Et la Compagnie du Mont Blanc nous offre 300 m de déniv de descente de plus, nous ayant interdit de monter nos VTT ici. Bref on prend le sentier, assez vite je largue Louis. Vu que j'ai les deux sacs, je file, je descends 100 m de dénivelé puis je l'attends pour rattraper notre groupe de 2. Je refais l'opération 2 fois et ô surprise, je me retrouve au téléphérique de Bellevue; Je fais signe à Louis que c'est bon. Il me rejoint, on va s'abreuver dans les toilettes du téléphérique puis on descend au train.

 

Mont blanc - 4810 m à 16 ans !Mont blanc - 4810 m à 16 ans !

La "cabinière" nous accueille, bon pour le coup elle est sympa. Les VTT sont là. Petite pause à l'ombre de la gare. Avec notre méthode ce qu'il ya de bien, c'est qu'on peut repartir tout de suite, pas la peine d'attendre le train de 17 h 10 !!!

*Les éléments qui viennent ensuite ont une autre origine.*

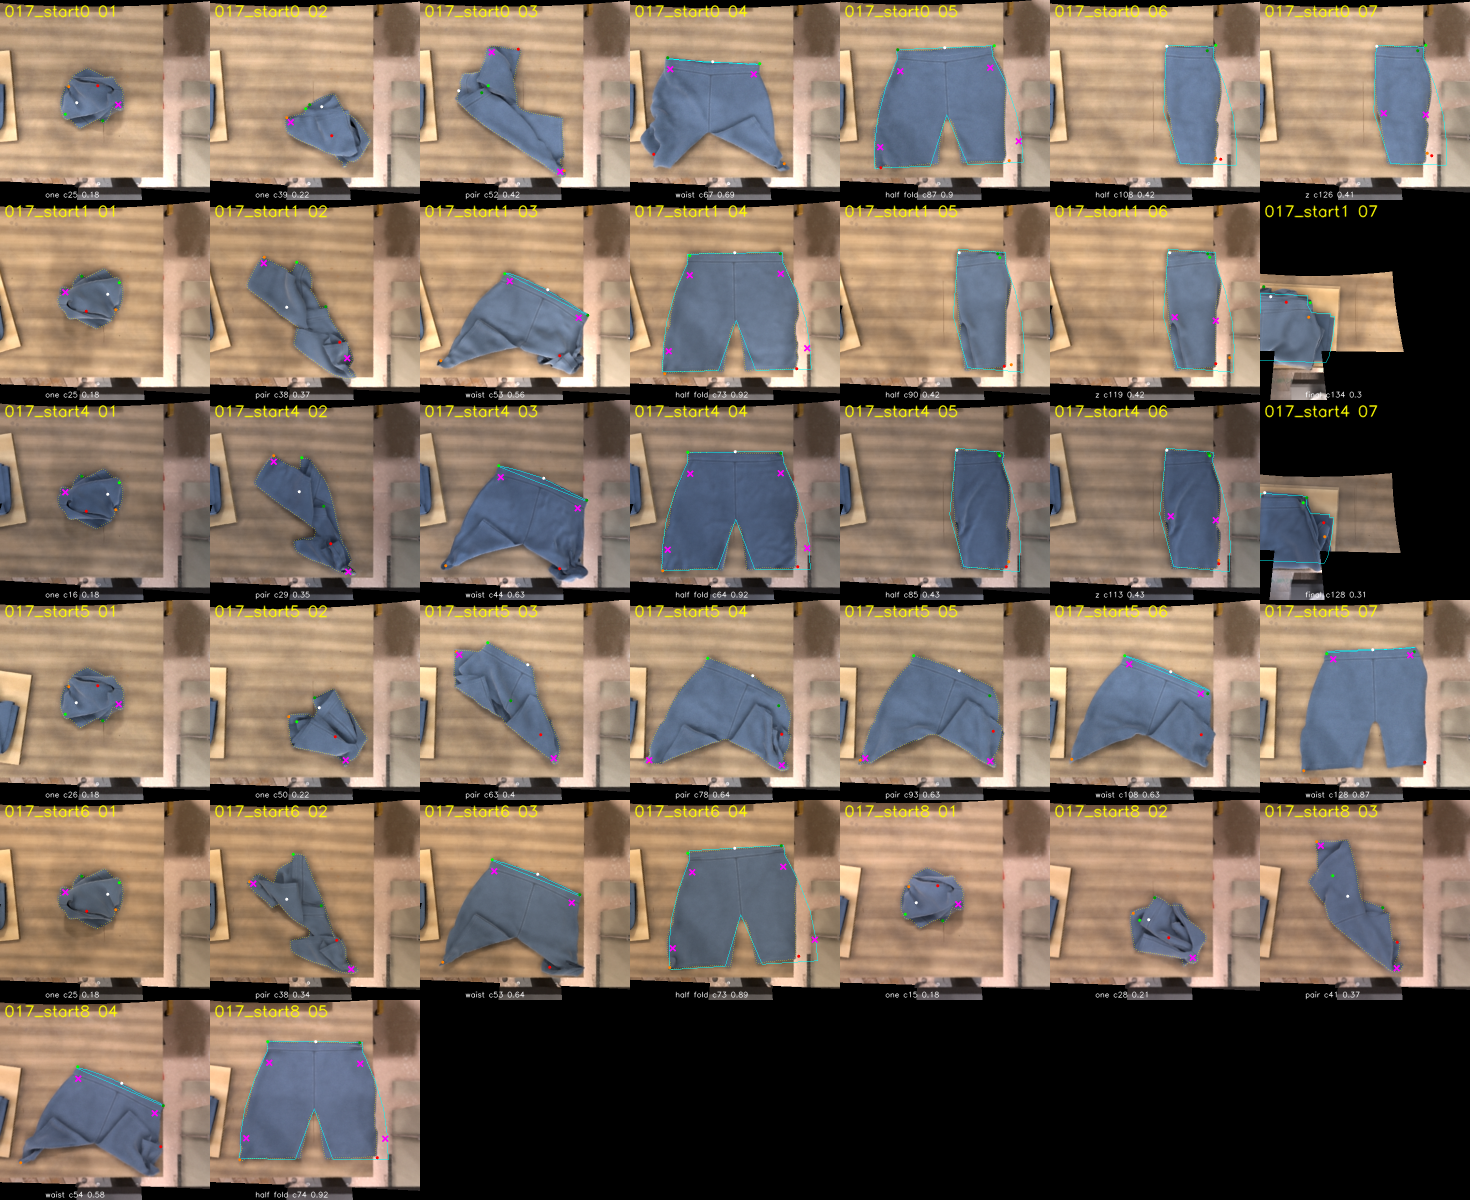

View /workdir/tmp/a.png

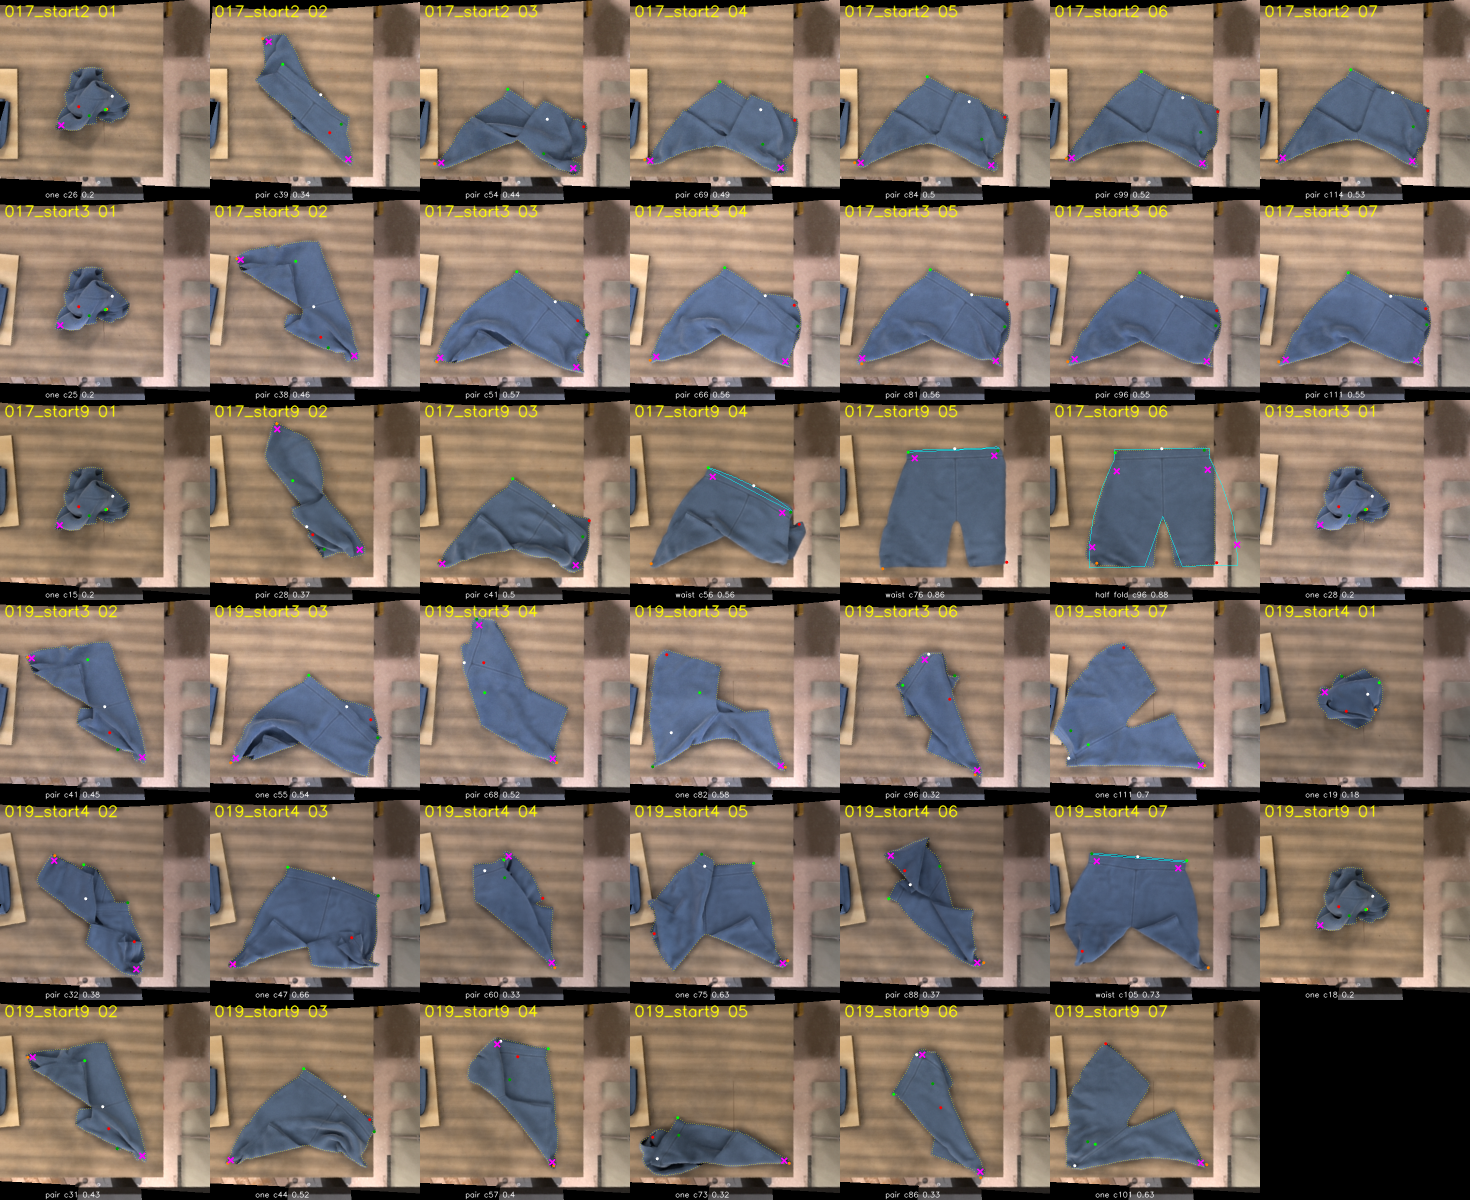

Il faut remonter un petit coup de cul avant de rouler. Puis c'est parti sur des pistes plutôt large. Au col de Voza Louis me réclame une pause Coca. Comment lui refuser... Un Coca plus tard on se lance dans la descente  sur le village de Bionnassay. Sans trop de freins. Donc on ne roule pas à fond pour ne pas avoir à faire de freinages en urgence.  Et on papote, on se suit, on se dépasse, on se fait des pauses pour se soulager les mains crispées sur les freins.

Bionnassay.... la route est là, c'est plus facile. On rejoint la route de Saint Gervais , enfin on peut lâcher les freins.

On passe dans Saint Gervais, une clameur, pas pour nous, à priori, c'est la France qui vient de marquer un but ! (on aura la confirmation plus tard) puis à fond vers le Fayet. On arrive ensemble à la gare, il fait 32°C, la voiture est à 50°, toutes les boissons sont bouillantes !

4200 m de descente, 1200 m de descente en VTT, en voilà une bonne idée. Reste juste à rentrer à la maison !

Premier 4000 pour Louis, et 11ème pour moi.

Mont blanc - 4810 m à 16 ans !

L'histoire de l'appareil photo

Nous avons donc trouvé un appareil photo dans une vire en montant aux Rognes. (enfin c'est Louis qui l'a trouvé )

De retour à la maison, opération retrouver le propriétaire, même si j'ai peu d'espoir, nous sommes dans le massif du Mont Blanc et il ya beaucoup d'étrangers, qui n'utilisent pas les forums francophones.

On sort la carte SD et on se rend compte que l'appareil photo n'est pas en parfait état. Peut être lié à sa chute. On regarde les dates, les dernières photos datent d'il y a deux jours. Agathe, ma fille est à fond dans l'enquête. Elle regarde les photos, je reconnais Bellevue et la montée aux Rognes. On essaie de comprendre la langue, le son n'est pas très bon, langue des pays de l'Est. Mon sang ne fait qu'un tour,. Il y a eu un accident mortel il ya deux jours dans ce secteur, des polonais. Et si c'était leur appareil photo.

Je consulte les photos un peu plus précisément, on reausculte le son, j'ai failli sortir le stéthoscope... 

on a trouvé l'appareil photo dans une zone raide et sous un passage raide 50-100 m au dessus

Je décide de téléphoner au PGHM. Le gars m'annonce que l’adjudant en charge du dossier va me rappeler. Le jour suivant, un appel, à priori il s'agit bien de l'appareil photo du groupe. Je renvoie la carte SD à la gendarmerie.

Sensation bizzard que cette trouvaille. Via cet appareil photo on a touché un drame. Ils étaient heureux, ravis de se retrouver sur les montagnes. Une faute inattention sans doute et la vie qui bascule.

Je pense à ce groupe et à cette famille. La montagne peut aussi être cruelle.